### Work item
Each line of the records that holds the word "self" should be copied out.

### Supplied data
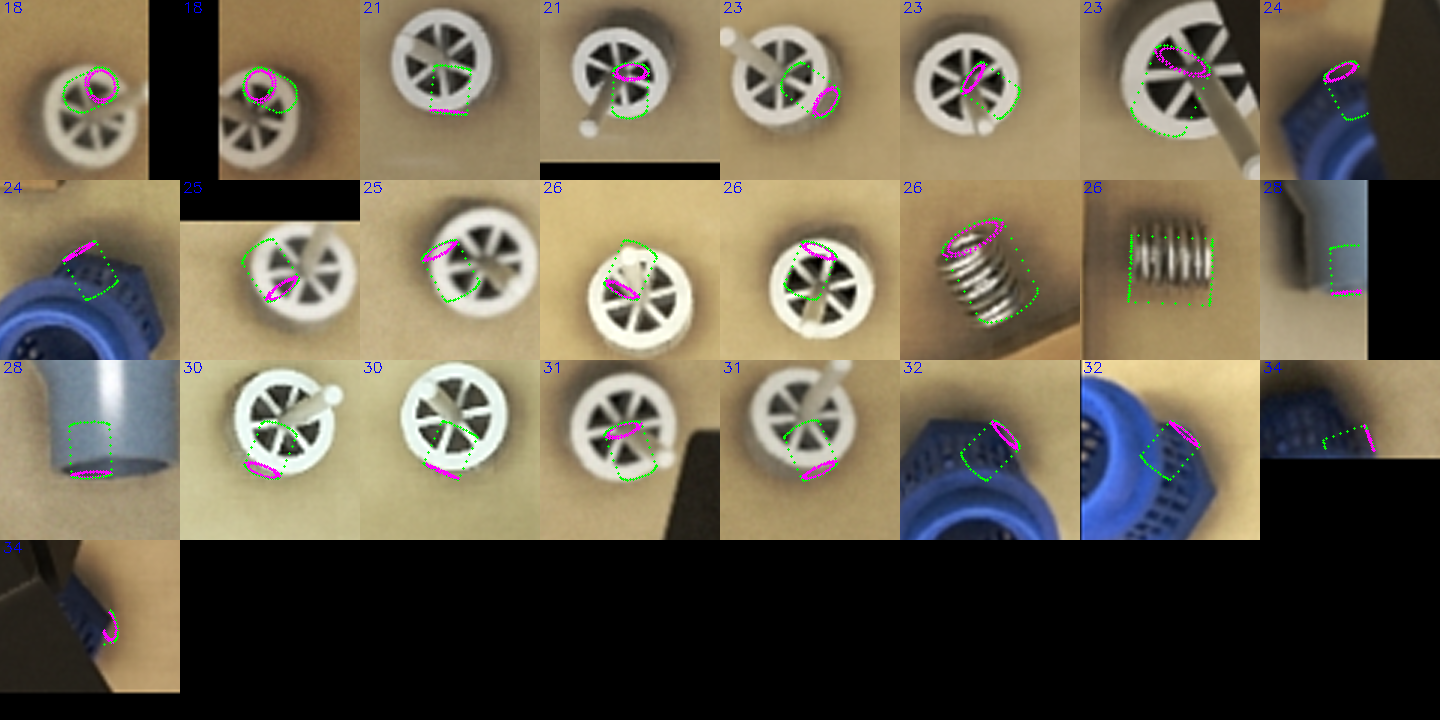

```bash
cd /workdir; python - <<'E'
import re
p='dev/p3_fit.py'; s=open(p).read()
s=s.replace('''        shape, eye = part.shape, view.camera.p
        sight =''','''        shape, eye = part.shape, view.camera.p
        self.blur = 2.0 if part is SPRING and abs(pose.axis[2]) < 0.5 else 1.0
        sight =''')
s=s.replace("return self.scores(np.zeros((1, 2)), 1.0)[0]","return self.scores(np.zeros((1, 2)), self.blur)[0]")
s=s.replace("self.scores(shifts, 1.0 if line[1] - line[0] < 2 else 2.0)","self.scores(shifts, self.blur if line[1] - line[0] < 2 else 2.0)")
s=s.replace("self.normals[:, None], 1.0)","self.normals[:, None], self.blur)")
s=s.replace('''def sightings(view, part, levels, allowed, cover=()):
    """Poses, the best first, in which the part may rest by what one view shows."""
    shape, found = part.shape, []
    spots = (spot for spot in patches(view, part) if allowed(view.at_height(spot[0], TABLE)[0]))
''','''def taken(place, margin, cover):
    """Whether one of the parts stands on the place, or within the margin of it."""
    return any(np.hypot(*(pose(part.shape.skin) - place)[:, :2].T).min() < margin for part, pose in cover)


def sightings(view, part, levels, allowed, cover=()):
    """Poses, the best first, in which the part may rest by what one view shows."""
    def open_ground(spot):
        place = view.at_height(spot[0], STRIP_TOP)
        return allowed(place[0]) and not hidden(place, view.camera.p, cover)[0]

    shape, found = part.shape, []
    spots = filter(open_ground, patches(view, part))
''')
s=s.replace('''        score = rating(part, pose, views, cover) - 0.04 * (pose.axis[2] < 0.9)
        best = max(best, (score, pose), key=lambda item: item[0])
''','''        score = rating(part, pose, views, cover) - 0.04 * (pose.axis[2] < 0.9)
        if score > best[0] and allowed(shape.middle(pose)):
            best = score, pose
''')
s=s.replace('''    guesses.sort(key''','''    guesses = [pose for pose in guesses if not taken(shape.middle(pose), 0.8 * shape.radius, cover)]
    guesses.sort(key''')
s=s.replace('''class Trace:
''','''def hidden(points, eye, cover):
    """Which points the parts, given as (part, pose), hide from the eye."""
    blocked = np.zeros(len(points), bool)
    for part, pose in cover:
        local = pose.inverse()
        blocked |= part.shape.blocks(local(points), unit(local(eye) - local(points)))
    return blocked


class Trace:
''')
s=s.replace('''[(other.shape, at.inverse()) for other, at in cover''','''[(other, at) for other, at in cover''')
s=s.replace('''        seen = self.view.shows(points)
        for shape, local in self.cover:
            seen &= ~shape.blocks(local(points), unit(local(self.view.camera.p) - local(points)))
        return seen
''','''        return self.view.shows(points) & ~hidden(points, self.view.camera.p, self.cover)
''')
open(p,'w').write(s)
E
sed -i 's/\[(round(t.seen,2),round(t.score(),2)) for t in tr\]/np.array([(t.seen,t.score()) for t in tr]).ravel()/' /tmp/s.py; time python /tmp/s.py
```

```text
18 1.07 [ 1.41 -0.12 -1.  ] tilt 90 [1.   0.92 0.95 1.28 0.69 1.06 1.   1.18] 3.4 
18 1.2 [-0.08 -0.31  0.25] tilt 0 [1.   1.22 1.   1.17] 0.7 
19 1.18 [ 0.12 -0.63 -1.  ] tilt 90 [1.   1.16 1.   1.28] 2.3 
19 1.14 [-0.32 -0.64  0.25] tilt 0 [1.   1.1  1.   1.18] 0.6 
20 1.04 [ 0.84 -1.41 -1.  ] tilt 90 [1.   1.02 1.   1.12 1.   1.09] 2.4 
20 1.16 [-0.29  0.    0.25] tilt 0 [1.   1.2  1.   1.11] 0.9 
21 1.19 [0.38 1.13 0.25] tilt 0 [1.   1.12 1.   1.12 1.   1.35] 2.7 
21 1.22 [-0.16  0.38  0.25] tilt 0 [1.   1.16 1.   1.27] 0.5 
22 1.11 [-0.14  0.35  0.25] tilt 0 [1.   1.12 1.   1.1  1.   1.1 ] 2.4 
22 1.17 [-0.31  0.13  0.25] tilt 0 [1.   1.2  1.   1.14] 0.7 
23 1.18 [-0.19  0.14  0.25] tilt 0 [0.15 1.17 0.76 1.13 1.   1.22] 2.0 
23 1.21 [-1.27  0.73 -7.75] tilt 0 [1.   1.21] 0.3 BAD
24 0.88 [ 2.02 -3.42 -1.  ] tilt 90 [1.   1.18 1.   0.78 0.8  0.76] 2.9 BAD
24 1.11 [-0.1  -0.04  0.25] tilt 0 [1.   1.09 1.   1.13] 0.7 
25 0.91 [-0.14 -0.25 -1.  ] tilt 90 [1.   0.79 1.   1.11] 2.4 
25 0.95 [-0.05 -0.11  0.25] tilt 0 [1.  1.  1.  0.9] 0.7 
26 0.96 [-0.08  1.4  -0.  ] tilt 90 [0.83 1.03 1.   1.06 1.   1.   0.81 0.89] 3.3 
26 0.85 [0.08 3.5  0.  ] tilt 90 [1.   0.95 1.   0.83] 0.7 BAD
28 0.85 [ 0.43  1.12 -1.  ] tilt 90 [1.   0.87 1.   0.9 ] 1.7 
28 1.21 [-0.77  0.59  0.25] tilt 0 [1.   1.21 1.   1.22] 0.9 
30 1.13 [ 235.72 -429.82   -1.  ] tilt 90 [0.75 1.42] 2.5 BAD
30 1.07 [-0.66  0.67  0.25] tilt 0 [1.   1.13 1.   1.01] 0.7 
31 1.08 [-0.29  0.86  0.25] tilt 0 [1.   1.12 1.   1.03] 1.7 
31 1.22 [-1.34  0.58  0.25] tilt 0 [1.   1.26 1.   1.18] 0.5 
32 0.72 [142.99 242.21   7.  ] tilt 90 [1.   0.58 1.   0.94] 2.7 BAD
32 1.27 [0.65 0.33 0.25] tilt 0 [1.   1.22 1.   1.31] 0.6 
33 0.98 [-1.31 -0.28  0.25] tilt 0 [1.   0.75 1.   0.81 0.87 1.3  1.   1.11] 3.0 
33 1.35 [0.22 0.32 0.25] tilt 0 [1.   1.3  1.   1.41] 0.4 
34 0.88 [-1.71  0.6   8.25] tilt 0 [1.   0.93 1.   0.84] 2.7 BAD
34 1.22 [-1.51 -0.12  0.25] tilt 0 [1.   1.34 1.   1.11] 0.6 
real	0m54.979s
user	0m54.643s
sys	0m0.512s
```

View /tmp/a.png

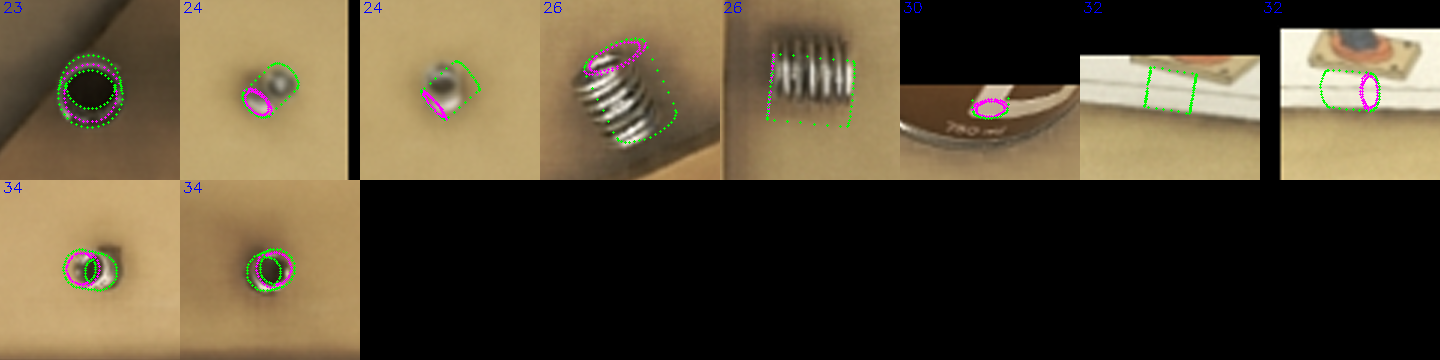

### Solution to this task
        self.blur = 2.0 if part is SPRING and abs(pose.axis[2]) < 0.5 else 1.0
s=s.replace("return self.scores(np.zeros((1, 2)), 1.0)[0]","return self.scores(np.zeros((1, 2)), self.blur)[0]")
s=s.replace("self.scores(shifts, 1.0 if line[1] - line[0] < 2 else 2.0)","self.scores(shifts, self.blur if line[1] - line[0] < 2 else 2.0)")
s=s.replace("self.normals[:, None], 1.0)","self.normals[:, None], self.blur)")
s=s.replace('''        seen = self.view.shows(points)
        for shape, local in self.cover:
            seen &= ~shape.blocks(local(points), unit(local(self.view.camera.p) - local(points)))
''','''        return self.view.shows(points) & ~hidden(points, self.view.camera.p, self.cover)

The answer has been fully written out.